ARLINGTON, Texas -- If the Green Bay Packers face a fourth-and-1 in Sunday's Super Bowl against the Pittsburgh Steelers, the decision to go for it or punt will be solely up to coach Mike McCarthy.
Mike Eayrs will make sure his guess is an educated one.
As the Packers' statistical guru, Eayrs already will have studied the probability of success or failure in the most obscure game situations. He obviously can't tell McCarthy what will work and what won't, but he can tell the coach what recent league history says is the wisest choice.
"Obviously, the information never replaces intelligence and intuition," Eayrs said. "But in some cases, it gives you a logical base to make the decision. 'In the past, teams doing x have been right more often than wrong.'"
Eayrs went mostly unnoticed during the Packers' Super Bowl media day session Tuesday, mostly staying out of the way as reporters buzzed from player to player. As usual, he was quietly in the background.
His formal title is the Packers' director of research and development, and he has a unique role in helping the team prepare for the Super Bowl. For obvious reasons, he wasn't willing to share his insights on the upcoming game, but he did describe his routine during a typical game week.
Eayrs compiles a statistical team profile on each upcoming opponent, listing specific things they do well and identifying areas where the Packers might have an advantage. Then he turns a few of those nuggets into bullet points for coaches to present to players.
He'll also give a five-minute talk to the team during a typical week, called "game education."
Eayrs' statistical studies go well beyond upcoming opponents, delving into league-wide trends and studying the officials.
"The referees have tendencies, just like the teams have," Eayrs said. "And so what we try to do is talk to the players about what a higher tendency of call they're going to (make)."
And no piece of information is too obscure.
Rookie defensive end Frank Zombo says he remembers standing next to Eayrs one day during training camp and watching him chart the time it took for the Packers to run each play - including the time it took between plays.
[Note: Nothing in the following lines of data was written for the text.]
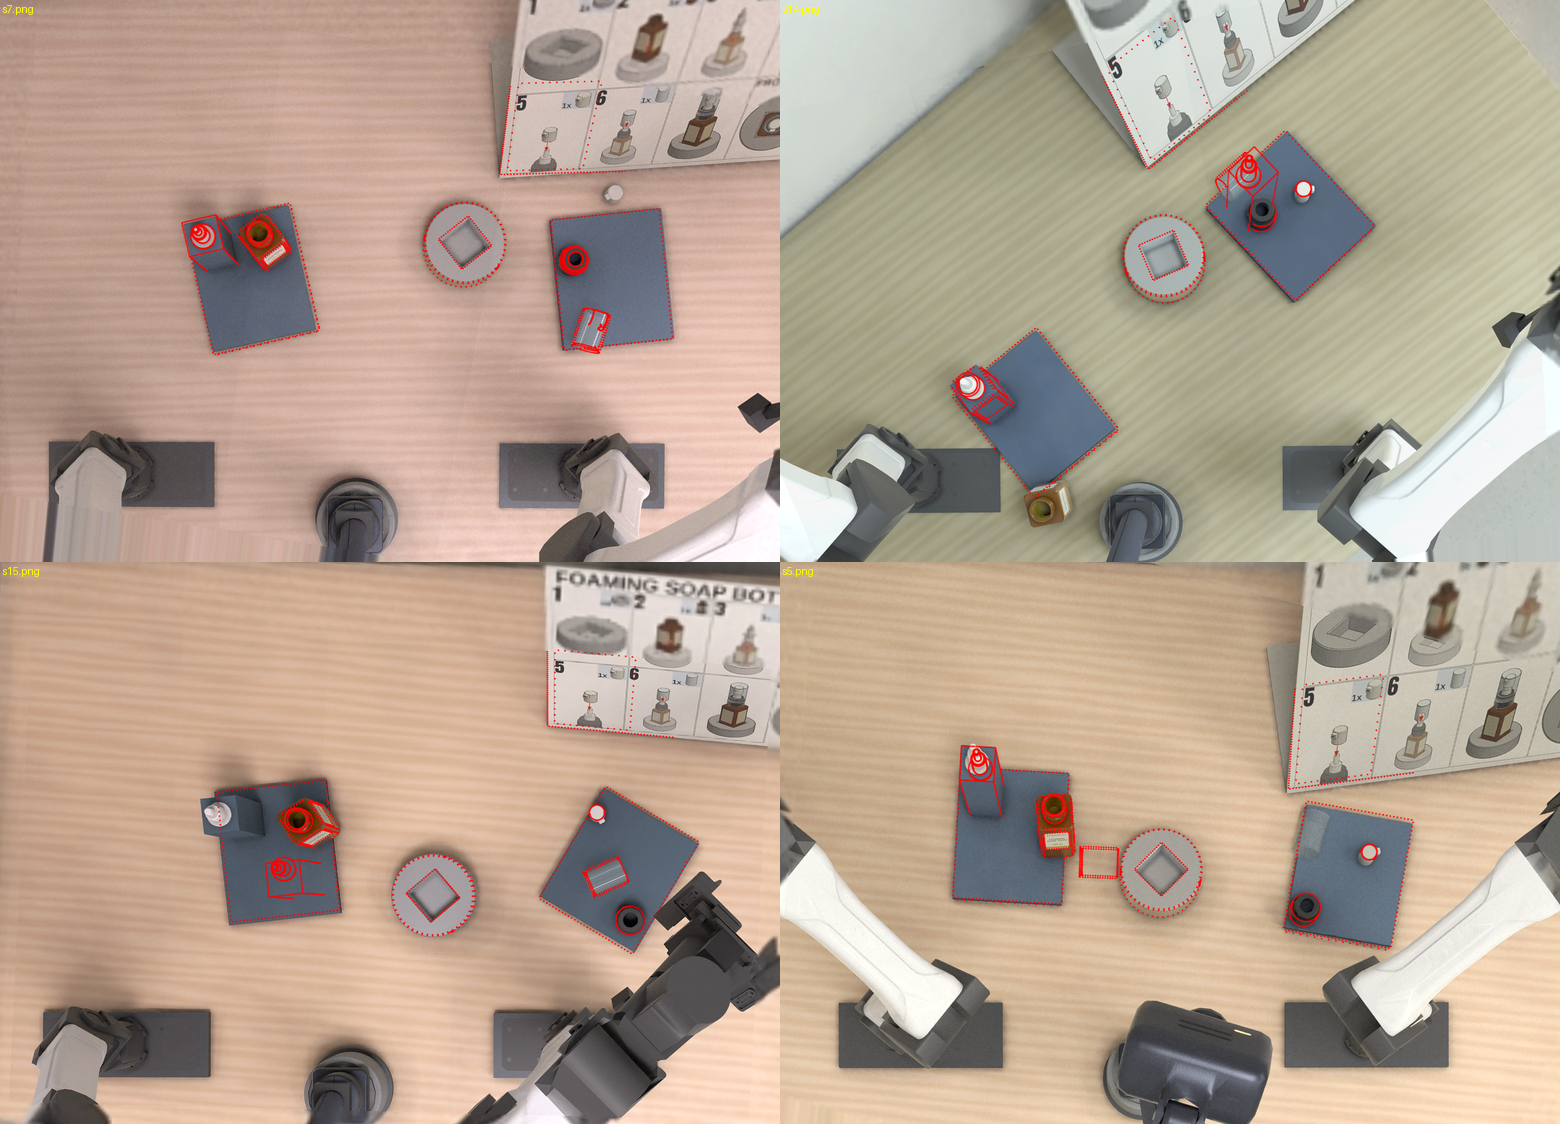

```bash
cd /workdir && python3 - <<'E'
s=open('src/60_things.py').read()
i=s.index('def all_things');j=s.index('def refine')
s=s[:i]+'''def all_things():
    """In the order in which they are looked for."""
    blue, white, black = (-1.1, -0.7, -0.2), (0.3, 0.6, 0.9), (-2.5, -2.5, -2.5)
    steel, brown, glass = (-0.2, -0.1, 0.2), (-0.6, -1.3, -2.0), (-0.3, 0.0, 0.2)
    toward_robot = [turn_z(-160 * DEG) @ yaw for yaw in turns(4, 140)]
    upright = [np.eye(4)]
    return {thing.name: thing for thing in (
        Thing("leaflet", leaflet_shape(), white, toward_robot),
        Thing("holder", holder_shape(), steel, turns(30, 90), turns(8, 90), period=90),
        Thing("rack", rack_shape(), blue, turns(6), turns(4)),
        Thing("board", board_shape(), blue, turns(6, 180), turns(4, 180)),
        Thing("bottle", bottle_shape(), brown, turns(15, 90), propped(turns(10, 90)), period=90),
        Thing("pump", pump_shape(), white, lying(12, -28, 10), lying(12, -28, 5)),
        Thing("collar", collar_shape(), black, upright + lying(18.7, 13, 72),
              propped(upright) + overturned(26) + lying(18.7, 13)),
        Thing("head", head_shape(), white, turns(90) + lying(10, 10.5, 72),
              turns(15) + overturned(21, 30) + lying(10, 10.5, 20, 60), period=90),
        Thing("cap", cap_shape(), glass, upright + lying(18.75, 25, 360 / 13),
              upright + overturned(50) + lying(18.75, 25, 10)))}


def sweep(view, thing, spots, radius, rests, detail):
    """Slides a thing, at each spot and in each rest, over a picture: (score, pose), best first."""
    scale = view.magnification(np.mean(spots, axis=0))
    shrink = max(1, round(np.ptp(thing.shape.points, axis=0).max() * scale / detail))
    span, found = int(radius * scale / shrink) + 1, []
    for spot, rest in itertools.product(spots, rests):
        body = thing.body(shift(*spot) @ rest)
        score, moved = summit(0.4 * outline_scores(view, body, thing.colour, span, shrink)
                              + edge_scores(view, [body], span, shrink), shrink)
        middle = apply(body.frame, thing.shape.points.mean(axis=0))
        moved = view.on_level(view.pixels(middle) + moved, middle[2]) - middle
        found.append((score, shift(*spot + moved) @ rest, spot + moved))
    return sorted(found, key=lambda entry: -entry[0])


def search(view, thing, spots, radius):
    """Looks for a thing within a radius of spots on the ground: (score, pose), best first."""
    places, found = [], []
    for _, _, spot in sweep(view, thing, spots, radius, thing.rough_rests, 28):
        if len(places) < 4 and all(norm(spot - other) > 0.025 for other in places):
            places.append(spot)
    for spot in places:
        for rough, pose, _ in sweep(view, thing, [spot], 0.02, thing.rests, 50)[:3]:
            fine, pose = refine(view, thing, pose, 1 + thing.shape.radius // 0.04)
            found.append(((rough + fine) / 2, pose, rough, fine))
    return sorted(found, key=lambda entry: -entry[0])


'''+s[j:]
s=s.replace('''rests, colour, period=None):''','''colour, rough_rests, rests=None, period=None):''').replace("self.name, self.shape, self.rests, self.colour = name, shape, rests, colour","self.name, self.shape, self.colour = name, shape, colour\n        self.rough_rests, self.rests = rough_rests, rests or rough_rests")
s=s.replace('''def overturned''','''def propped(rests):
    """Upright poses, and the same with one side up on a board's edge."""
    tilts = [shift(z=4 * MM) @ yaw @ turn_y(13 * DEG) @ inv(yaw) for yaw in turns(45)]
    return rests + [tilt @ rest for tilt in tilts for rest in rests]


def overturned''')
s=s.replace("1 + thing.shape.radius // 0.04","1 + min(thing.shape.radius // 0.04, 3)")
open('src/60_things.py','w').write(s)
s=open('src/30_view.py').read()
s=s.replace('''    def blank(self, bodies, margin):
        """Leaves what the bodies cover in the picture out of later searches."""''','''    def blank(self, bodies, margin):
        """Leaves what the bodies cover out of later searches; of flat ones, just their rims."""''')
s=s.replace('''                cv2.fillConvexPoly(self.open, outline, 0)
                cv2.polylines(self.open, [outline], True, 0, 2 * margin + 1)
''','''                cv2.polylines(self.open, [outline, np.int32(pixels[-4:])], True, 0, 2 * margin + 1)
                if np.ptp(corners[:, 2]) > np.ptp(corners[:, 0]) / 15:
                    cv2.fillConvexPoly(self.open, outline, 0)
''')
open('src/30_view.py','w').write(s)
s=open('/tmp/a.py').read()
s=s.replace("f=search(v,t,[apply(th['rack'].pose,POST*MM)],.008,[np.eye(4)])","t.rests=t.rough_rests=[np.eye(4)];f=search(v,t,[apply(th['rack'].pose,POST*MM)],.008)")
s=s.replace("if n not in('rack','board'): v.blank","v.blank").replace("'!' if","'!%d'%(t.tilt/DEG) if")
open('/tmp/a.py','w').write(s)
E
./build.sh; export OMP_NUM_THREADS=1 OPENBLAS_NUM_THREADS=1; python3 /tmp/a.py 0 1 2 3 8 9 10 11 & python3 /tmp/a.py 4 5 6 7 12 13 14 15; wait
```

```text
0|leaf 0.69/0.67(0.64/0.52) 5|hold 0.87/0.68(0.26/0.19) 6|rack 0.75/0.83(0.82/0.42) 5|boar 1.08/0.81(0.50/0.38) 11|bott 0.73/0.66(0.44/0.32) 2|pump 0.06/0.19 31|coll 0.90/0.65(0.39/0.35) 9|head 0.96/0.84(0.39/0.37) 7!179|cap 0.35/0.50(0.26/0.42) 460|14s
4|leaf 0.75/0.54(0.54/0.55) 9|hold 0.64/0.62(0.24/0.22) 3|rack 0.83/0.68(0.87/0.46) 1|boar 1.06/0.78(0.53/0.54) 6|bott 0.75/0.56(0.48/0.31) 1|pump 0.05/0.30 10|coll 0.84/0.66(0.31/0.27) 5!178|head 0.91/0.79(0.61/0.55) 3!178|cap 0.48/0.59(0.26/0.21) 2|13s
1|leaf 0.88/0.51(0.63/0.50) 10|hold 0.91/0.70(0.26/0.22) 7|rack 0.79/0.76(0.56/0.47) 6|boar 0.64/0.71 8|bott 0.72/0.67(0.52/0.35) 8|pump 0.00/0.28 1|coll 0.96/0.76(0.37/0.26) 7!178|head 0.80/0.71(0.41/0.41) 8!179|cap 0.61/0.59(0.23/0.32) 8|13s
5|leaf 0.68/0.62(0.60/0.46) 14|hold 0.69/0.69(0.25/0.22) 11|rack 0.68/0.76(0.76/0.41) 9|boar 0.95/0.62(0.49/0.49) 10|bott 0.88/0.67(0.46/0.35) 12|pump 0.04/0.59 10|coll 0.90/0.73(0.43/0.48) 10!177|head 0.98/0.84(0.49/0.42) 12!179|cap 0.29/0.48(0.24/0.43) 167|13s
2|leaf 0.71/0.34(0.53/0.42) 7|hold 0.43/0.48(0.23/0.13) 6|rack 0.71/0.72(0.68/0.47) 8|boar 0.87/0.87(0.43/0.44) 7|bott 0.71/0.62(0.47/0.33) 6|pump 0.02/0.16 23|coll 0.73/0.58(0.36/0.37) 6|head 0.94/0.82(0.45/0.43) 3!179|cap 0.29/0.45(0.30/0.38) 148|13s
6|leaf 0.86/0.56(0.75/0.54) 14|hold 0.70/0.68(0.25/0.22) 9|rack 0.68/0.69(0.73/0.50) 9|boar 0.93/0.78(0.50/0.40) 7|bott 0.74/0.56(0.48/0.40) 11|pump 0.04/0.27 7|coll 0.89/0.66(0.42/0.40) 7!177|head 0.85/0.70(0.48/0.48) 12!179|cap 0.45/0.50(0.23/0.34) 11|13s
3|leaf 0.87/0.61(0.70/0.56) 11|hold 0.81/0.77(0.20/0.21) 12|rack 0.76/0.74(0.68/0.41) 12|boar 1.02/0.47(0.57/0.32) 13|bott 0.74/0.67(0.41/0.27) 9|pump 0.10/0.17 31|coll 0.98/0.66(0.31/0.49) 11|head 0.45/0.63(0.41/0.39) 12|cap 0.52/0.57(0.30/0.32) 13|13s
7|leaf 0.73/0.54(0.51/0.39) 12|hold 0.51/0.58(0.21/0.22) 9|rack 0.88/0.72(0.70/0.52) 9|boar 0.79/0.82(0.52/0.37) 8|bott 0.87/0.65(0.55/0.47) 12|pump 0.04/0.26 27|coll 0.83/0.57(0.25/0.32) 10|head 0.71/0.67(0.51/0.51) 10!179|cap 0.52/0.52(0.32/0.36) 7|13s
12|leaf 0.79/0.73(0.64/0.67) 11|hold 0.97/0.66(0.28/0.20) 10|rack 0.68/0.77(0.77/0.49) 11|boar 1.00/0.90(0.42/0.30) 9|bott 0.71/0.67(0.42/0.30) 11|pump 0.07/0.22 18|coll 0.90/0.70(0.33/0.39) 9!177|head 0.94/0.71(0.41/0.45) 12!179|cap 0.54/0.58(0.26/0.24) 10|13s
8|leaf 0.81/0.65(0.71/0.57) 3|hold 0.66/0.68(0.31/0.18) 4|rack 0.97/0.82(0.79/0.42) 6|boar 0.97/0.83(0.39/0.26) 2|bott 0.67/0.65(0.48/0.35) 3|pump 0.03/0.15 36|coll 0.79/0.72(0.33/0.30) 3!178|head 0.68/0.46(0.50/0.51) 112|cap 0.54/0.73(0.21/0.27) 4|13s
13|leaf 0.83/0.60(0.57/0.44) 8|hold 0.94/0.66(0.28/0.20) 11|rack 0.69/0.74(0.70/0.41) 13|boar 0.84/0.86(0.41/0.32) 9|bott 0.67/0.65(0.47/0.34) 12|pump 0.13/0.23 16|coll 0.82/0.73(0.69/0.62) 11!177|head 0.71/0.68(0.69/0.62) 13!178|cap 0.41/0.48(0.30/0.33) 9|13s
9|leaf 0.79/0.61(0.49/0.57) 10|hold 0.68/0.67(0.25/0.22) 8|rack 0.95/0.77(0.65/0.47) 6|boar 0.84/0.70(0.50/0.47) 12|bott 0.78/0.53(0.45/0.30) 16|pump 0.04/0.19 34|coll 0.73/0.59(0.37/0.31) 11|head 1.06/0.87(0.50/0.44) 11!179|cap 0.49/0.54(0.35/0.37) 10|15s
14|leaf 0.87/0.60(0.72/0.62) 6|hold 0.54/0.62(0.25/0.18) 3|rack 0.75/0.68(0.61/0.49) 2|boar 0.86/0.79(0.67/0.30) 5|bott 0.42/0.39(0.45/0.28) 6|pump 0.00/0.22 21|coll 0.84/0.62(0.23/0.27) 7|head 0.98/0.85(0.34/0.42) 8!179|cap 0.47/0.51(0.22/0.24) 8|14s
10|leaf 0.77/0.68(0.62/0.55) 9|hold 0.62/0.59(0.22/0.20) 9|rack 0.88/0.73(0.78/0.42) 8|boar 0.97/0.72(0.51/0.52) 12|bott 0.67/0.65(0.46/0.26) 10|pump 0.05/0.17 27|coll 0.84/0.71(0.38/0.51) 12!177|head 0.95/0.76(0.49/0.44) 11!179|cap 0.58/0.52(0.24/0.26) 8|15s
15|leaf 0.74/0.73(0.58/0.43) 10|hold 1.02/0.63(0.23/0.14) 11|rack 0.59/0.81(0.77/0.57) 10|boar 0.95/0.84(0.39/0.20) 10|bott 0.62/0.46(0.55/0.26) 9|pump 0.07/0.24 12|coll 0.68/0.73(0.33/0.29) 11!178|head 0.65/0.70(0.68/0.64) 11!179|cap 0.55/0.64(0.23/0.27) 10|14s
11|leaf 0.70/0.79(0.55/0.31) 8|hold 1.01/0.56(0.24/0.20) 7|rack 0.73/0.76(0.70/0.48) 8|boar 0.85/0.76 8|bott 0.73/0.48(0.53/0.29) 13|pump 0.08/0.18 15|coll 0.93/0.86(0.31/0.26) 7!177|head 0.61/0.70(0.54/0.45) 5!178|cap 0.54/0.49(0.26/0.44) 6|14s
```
"I thought, 'Why would we ever need something like that?'" Zombo said.
Zombo was impressed; as an undrafted free agent out of Central Michigan, it was nothing he'd ever seen.
"We didn't have anything like that," he said.
Eayrs says most NFL teams have a staff member in charge of statistical analysis, although those duties sometimes fall to a quality control assistant.
The 60-year-old Eayrs is in his 10th season with the Packers, having worked for the rival Minnesota Vikings for 16 seasons before that. But he discovered his love for statistical analysis, and how it applies to football, earlier in his career as a coach at the University of Wisconsin-La Crosse.
On a key third-down play, an opposing defender stepped right into the space where his team wanted to throw the ball. Eayrs wondered how the opponent knew. So after the game, he asked a friend on the opposing coaching staff about the play.
"He said, 'Well, that's a tendency you guys had. We were playing and gambling that you would run this play at this time,'" Eayrs said. "I started to get really interested in game analysis, and looking at where were we predictable and how could we change things up. Everything spiraled from there."
Now he has far more information to process.
Eayrs said most of the work he does is with the NFL's complex statistics and information system, which he said gathers 75 items of information about every play of every game.
Eayrs said that allows him to study even the most obscure game situations and help guide coaches on their decisions.
"Fourth and one, you go for it and you make it, what's your probability that you're going to go on and score on the possession?" Eayrs said. "Versus fourth and one, you punt, what's the probability you're going to get the ball back in three plays? What's the probability your opponent's going to score? So we have a whole bunch of tables set up that essentially tell us, at least historically, what has happened in a variety of situations."
The same goes for officials.
"The officials are going to be another independent variable in the game," Eayrs said. "If it's a let-'em-play crew, I think it's important for the team to know that."
Eayrs finds that some crews tend to call certain penalties more often at different times in the game.
"There are a couple crews that almost every game they work, there's some type of a player conduct foul - personal foul, unnecessary roughness - and it'll almost always occur in the first 10 minutes of the game," Eayrs said. "It's like they're kind of trying to send a message to players that this is, we want it tight within the rules, and there are others that will let them play, and then all of a sudden, they'll kind of take control of the game in the fourth quarter. Those are the kind of things we're trying to know."
And something Eayrs believes fans are growing more curious about.
With the recent popularity of books such as "Freakonomics" - and a new sports-themed equivalent, "Scorecasting" - Eayrs said he thinks average fans are more in tune with the idea of studying big-picture statistical trends.
"I think so," Eayrs said. "Just in terms of conversation, I think fans, honestly, are much more intelligent. And then the other thing is, fans have access to so much more information than they used to."